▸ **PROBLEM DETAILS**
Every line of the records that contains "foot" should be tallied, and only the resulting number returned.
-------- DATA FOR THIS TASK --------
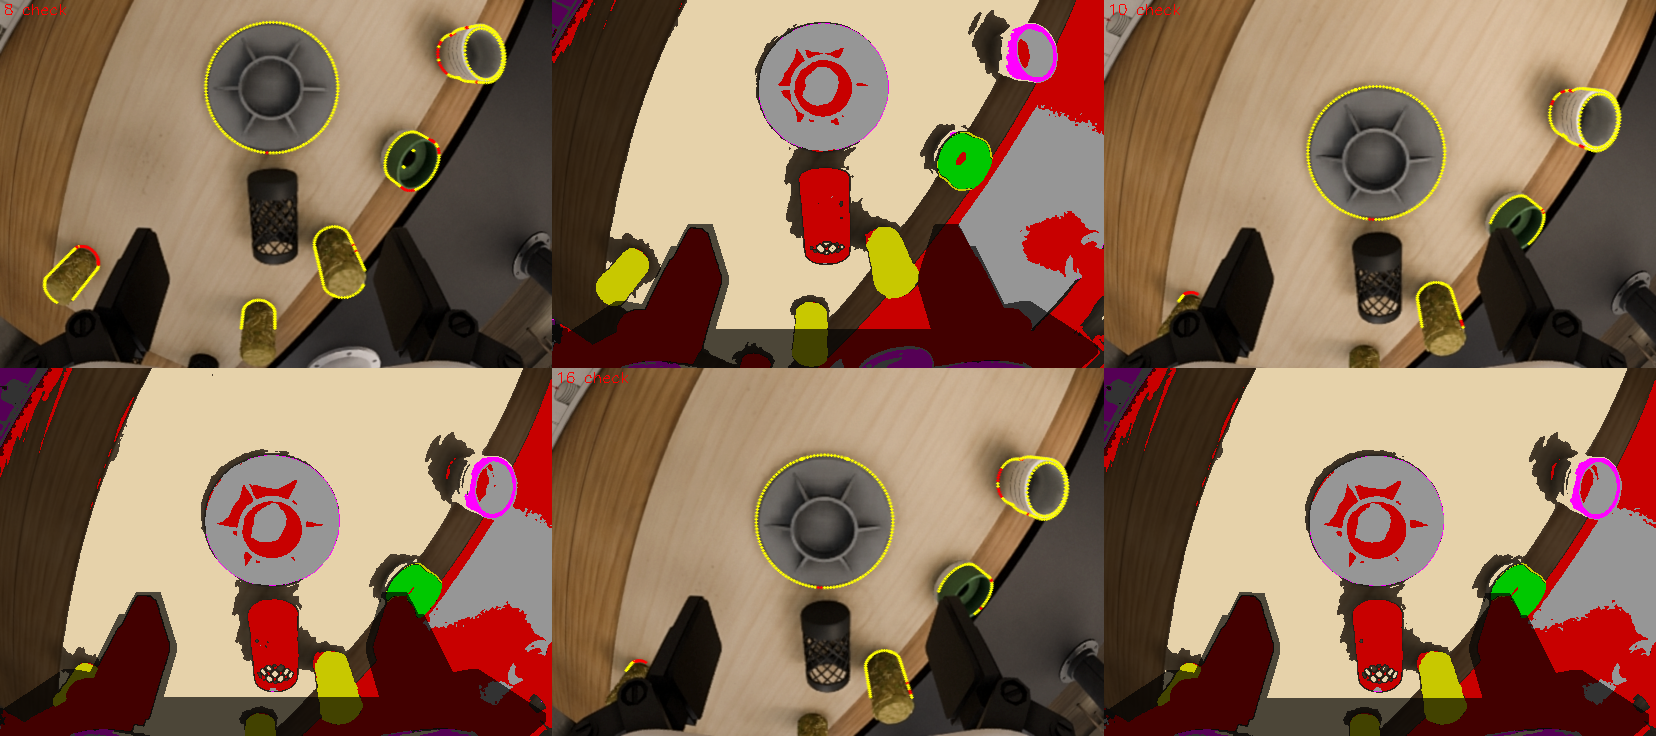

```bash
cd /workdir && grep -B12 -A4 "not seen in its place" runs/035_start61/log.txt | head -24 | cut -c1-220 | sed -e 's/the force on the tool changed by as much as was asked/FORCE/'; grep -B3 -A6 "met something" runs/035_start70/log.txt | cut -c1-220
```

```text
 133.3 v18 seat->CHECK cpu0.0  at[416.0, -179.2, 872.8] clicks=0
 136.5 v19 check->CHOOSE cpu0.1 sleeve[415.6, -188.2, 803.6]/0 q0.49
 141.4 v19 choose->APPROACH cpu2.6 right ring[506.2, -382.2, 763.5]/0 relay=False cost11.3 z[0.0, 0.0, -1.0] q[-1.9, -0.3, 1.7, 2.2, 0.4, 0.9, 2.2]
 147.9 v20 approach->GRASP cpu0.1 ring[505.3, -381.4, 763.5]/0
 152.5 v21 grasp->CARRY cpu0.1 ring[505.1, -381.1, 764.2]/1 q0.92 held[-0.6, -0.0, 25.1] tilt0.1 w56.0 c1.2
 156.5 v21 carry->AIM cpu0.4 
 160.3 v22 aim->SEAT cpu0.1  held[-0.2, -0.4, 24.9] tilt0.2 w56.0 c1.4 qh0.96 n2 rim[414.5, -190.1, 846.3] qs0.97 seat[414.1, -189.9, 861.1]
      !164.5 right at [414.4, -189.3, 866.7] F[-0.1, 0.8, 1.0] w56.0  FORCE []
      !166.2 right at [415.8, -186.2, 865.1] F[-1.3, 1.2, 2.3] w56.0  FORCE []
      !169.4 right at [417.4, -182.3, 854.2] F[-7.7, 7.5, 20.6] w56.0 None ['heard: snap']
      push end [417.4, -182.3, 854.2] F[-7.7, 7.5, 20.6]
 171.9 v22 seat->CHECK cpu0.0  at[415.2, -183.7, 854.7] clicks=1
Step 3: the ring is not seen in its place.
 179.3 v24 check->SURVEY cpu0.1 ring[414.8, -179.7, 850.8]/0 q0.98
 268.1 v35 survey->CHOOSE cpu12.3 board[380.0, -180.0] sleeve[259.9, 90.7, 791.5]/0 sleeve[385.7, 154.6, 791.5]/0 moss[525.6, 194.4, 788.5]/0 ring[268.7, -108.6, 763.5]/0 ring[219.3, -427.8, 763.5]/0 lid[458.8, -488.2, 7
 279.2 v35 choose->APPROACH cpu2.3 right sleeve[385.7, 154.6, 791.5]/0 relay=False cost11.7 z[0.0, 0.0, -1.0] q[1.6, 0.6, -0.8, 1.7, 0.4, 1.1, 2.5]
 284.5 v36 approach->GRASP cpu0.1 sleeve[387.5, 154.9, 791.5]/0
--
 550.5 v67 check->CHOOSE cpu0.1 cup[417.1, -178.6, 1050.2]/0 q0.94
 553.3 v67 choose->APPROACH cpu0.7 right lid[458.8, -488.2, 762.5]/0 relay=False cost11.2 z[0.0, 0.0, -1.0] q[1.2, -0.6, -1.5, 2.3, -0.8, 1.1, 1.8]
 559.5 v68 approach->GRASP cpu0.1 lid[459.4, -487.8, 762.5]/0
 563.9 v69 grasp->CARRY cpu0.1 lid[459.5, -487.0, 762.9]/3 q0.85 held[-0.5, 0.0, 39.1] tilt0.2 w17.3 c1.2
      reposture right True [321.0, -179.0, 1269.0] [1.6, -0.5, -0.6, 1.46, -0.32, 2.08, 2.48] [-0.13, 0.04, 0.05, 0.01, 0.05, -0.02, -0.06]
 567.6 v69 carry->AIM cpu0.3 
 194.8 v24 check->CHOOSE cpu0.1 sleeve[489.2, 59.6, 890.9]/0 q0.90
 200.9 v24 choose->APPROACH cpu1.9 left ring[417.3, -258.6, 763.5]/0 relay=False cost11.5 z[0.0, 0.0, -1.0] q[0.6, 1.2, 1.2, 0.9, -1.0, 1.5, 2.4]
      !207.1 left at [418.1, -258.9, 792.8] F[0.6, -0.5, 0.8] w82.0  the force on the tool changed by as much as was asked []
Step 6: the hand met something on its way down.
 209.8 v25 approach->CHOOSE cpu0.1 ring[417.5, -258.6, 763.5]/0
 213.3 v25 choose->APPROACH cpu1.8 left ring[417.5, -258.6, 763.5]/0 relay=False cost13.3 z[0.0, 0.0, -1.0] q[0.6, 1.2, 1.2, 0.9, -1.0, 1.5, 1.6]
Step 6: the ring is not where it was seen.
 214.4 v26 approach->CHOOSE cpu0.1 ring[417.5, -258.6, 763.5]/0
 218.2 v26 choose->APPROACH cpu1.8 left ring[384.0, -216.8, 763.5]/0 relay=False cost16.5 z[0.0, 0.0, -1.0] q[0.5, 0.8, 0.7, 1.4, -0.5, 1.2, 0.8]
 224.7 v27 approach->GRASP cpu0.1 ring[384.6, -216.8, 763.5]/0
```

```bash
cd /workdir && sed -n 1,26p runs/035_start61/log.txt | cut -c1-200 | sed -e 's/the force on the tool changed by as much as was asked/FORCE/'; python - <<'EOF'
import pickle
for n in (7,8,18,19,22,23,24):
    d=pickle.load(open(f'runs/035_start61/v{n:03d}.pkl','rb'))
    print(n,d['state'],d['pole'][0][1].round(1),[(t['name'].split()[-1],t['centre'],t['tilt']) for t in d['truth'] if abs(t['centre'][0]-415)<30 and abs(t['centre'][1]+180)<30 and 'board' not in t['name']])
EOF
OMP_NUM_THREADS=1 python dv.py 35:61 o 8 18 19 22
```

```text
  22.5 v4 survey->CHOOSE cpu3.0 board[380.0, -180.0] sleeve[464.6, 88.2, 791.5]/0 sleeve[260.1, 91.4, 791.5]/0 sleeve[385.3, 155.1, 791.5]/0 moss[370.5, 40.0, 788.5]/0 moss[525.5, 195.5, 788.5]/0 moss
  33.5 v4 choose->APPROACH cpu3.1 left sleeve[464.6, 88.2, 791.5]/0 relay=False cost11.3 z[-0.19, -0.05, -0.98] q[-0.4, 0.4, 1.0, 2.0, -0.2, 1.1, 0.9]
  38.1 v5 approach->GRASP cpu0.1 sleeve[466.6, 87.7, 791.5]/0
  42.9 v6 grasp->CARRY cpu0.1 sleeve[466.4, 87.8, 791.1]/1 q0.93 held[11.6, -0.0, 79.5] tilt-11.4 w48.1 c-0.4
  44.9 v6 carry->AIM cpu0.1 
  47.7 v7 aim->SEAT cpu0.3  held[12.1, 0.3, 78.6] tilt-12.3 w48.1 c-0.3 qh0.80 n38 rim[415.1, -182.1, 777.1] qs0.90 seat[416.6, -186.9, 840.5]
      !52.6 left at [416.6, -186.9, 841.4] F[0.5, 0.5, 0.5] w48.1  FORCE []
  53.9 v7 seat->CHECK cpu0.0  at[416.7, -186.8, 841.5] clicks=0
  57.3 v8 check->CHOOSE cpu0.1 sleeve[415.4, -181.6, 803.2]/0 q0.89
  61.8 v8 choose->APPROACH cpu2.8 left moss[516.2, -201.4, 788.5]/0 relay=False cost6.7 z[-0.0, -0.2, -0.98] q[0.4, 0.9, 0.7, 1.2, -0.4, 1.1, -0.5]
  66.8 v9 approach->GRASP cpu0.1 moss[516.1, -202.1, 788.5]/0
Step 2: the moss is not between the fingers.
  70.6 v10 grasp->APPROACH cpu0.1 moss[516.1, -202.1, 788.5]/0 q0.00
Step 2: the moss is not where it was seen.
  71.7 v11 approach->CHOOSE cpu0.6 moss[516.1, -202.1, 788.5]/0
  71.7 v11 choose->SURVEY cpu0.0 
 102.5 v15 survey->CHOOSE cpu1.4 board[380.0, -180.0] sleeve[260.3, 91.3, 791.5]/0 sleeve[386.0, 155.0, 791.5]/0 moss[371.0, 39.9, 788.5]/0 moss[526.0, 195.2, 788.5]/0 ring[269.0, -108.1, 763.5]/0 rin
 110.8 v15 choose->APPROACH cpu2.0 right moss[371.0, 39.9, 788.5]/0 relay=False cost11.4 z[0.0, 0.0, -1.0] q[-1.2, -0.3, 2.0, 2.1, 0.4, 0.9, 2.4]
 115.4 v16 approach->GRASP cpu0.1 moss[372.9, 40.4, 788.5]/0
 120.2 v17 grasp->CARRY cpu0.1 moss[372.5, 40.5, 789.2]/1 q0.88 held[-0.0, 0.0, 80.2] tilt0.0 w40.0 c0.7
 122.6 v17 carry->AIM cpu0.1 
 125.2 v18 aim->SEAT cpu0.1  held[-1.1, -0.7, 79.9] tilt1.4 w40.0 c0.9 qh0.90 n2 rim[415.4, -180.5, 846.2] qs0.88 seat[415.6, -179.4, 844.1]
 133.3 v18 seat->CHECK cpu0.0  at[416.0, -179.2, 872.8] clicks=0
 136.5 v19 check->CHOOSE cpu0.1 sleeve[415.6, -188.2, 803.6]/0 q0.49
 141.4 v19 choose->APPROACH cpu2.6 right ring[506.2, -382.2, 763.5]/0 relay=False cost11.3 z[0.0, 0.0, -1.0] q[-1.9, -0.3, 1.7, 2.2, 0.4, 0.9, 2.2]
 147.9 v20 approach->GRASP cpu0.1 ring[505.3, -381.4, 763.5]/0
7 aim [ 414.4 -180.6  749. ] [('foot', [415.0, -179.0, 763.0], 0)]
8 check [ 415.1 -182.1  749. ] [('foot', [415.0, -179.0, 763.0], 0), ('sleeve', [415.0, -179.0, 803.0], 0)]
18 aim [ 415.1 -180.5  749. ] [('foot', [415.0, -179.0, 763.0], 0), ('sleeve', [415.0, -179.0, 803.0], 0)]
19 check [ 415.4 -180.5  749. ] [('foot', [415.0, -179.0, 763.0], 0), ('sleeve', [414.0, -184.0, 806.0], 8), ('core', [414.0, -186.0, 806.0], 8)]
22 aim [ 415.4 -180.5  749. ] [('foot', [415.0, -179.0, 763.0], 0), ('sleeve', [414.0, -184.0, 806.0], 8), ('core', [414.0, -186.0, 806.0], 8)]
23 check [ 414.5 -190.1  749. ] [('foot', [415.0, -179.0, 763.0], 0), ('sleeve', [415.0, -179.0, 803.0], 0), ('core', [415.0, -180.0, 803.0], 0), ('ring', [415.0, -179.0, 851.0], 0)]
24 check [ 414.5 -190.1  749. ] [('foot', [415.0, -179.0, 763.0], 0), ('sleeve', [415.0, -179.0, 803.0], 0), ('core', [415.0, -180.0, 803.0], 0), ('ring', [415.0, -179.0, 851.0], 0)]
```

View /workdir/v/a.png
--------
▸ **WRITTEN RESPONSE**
7